Benefits: Stateless execution, context recovery, long-running projects

Directory Structure

.specify/
├── memory/
│   └── constitution.md          # Project governance and principles
├── scripts/
│   ├── *.sh                     # Bash automation scripts
│   └── *.ps1                    # PowerShell automation scripts
├── specs/
│   └── [feature-name]/
│       ├── spec.md              # Feature specification
│       ├── plan.md              # Technical implementation plan
│       ├── tasks.md             # Actionable task breakdown
│       ├── research.md          # Research findings (optional)
│       ├── data-model.md        # Data structure design (optional)
│       ├── quickstart.md        # Getting started (optional)
│       └── contracts/           # API/interface definitions (optional)
└── templates/                   # Command and artifact templates

Best Practices

  1. Establish constitution early to guide all subsequent decisions
  2. Use clarify command to resolve ambiguities before planning
  3. Run analyze command before implementation to catch issues early
  4. Structure user stories for independent testability
  5. Mark parallelizable tasks explicitly with ||
  6. Complete foundational phase fully before user story work
  7. Maintain constitution alignment throughout all phases
  8. Use specific, measurable success criteria in specifications
  9. Avoid implementation details in specification phase
  10. Leverage multiple AI agents for different strengths

Pitfalls to Avoid

  1. Skipping clarification phase leads to ambiguous specifications
  2. Premature implementation details in specs reduce flexibility
  3. Ignoring constitution causes inconsistent practices
  4. Parallel work without proper dependency tracking causes conflicts
  5. Incomplete foundational phase blocks all user story work
  6. Not running analyze before implementation wastes effort on flawed plans
  7. Over-specification in early phases limits AI agent creativity
  8. Insufficient success criteria make validation subjective
  9. Not using user story grouping limits parallelization potential

Implementation Scenarios

Scenario 1: Starting a New Project

Use full 7-phase workflow with constitutional governance. Focus on establishing principles early.
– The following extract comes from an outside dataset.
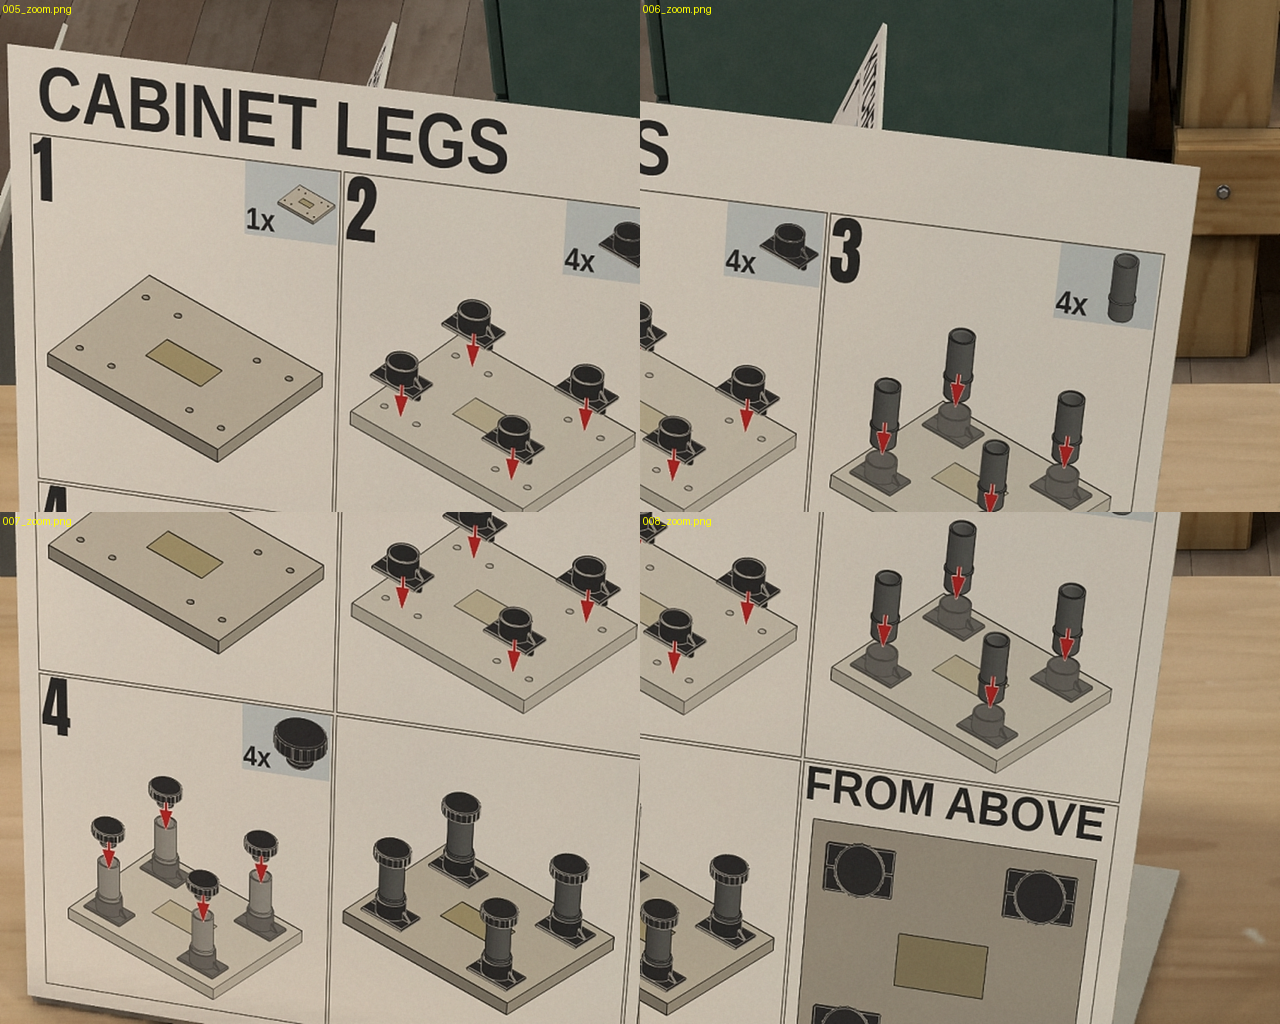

Scenario 2: Team with Multiple Developers/Agents

Emphasize user story parallelization and worktree isolation. Use dashboard for real-time visibility.

Scenario 3: Enterprise with Governance Requirements

Comprehensive constitution with enterprise constraints. Mandate analysis phase before implementation.

Scenario 4: Rapid Prototyping

Detailed specifications to align on vision, but lighter planning. Small user stories for quick validation.

References

Based on GitHub SpecKit (spec-kit) methodology - an open-source toolkit for Spec-Driven Development supporting 15+ AI coding agents including Claude Code, GitHub Copilot, Gemini, and Cursor.